- Aetna CEO Mark Bertolini stands to make a lot from Aetna’s $US69 billion deal with CVS Health once it closes.
- Bertolini could make as much as $US85 million in exit pay from the deal closing, The Wall Street Journal reports.
- Combined with the other stock and rights Bertolini has in Aetna and based on the $US207 share price of the deal, Bertolini’s payout will be $US500 million by the time the deal closes, The Journal reported.
The CEO of Aetna stands to have a $US500 million payout after the close of the $US69 billion deal between CVS Health and the health insurer.
The deal, announced Sunday, is expected to close in the second half of 2018. When that happens, Aetna will still operate as a standalone company run by members of the executive team. Bertolini will step away from his role as CEO and join the CVS board.
The acquisition will trigger a change-of-control package for Bertolini that’s worth between $US60 to $US85 million, according to the Wall Street Journal.
CVS is acquiring Aetna in a deal that values Aetna’s stock at $US207 a share. Aetna shareholders will receive 70% in cash and 30% in CVS stock.
According to The Journal, Bertolini already has $US230 million of vested stock based on the $US207 price, along with $US190 million of common stock.
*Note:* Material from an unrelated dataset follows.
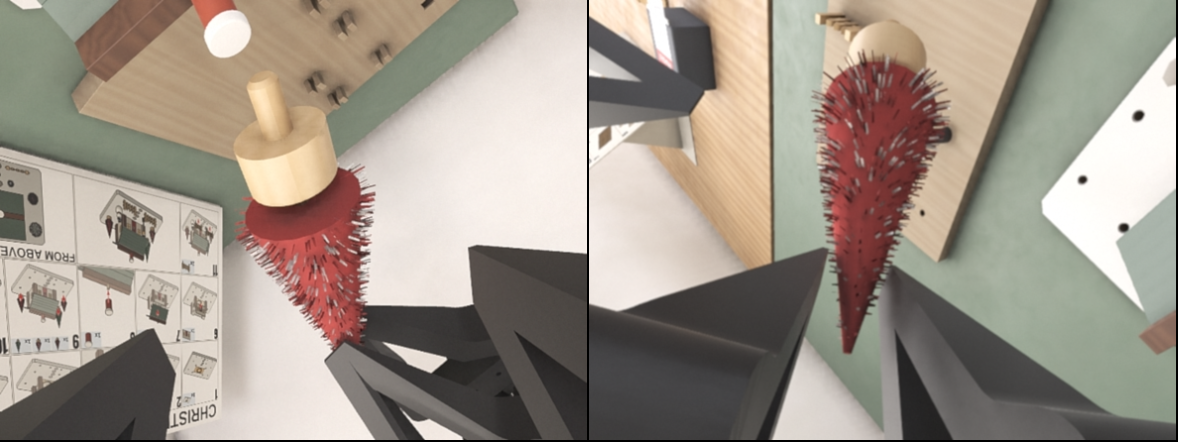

Some of that will be converted to CVS stock. Combined with the change-of-control package, that totals roughly $US500 million that Bertolini stands to make once the deal closes.
The CVS-Aetna deal creates a new type of company that includes a health insurer, a retail pharmacy, and a company that negotiates prescription drug prices with drugmakers called a pharmacy benefits manager. It’s the biggest merger to happen in the US in 2017.
Bertolini joined Aetna in 2003. He became CEO in 2010 and chairman in 2011. During his time as CEO, the stock has increased by more than 480%.